Dogs are the best medicine for Wounded Veterans

Tamar Geller with SoldiersHow animals help soldiers in need regain their trust in humanity and get the love they deserve

By Kelsey Duckett

(Note: We know that this is an article we featured in July of 2011, but we thought it was an article worth sharing again!)

Tamar Geller: A Trainer’s Perspective

Operation Heroes & Hounds, created in 2008 by popular dog trainer Tamar Geller, pairs veterans with shelter dogs, most who have behavior problems or are on euthanasia lists. The program helps wounded soldiers and active-duty Marines at Camp Pendleton in San Diego work with the dogs, following Geller’s positive training methods. Through organizations such as this, and similar programs across the country, members of the United States military and shelter dogs are receiving the love and attention they deserve to live happier, more comfortable lives.

Why did you start Operation Heroes & Hounds?

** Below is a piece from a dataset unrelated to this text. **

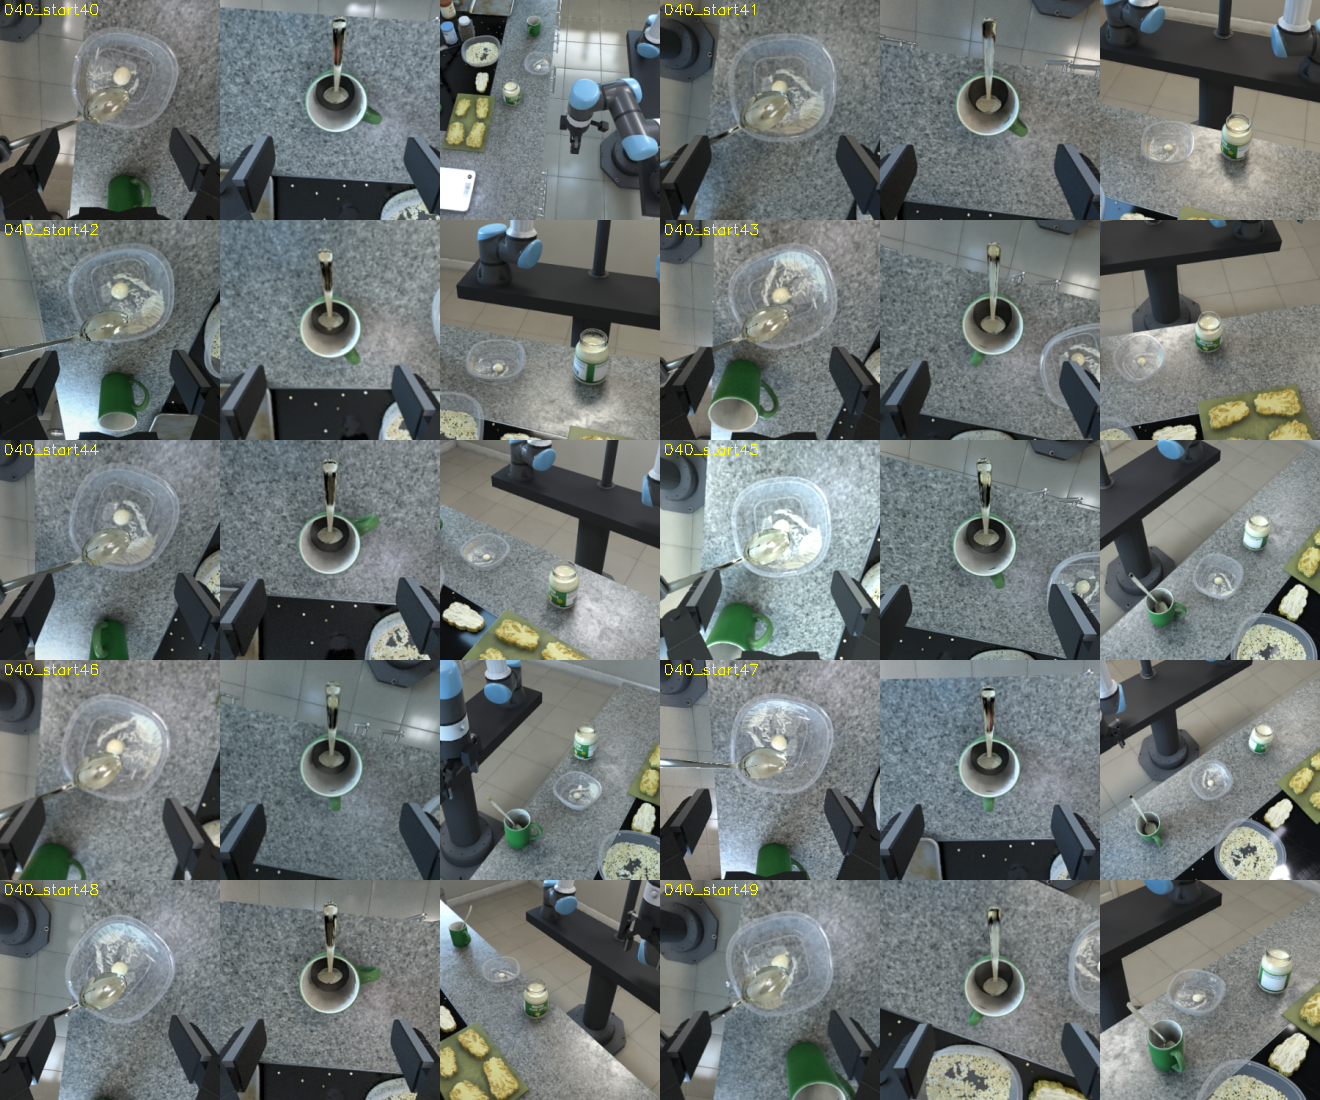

I was an intelligence officer with the special forces in Israel, and there I got to see how dogs were incorporated with the missions. But more than that, I have been coaching dogs for 23 years, and I see the miracles that they create in people’s lives. I wanted to bring it to the men and women who serve our country, who suffer from Post Traumatic Stress Disorder (PTSD), or any veteran who needs us, and I work with both. I also wanted to rebrand shelter dogs. Unfortunately, the image the shelter dogs have is that they are defective; that there is something is wrong with them. People say why would I get a shelter dog? I am just going to have problems. In my mind, there is nothing wrong with a shelter dog other than they have been dumped from the relationship they are in. Most of us have been dumped at one point in our lives, but we were not put in a shelter with a one-way ticket. So I didn’t want to just rescue dogs—I wanted to give them opportunites to show to the world how they give to us, how they make our lives better. In the process the veterans are completely changed, and the dogs get mannered so we can find them homes more easily. 

What makes shelter dogs good service dogs?

Any dog can make a great service dog, because every dog wants to serve. It is natural for them to want to be on a team. I don’t see the need to go and breed a dog when you don’t know what you are getting. We have a high, high rate of dropout and nervous breakdown from dogs who are purposely bred to be service dogs. We have a very high success rate with shelter dogs. Whether it is police dogs, service dogs, family pets, whatever—it is about the trainer, it’s about the coach.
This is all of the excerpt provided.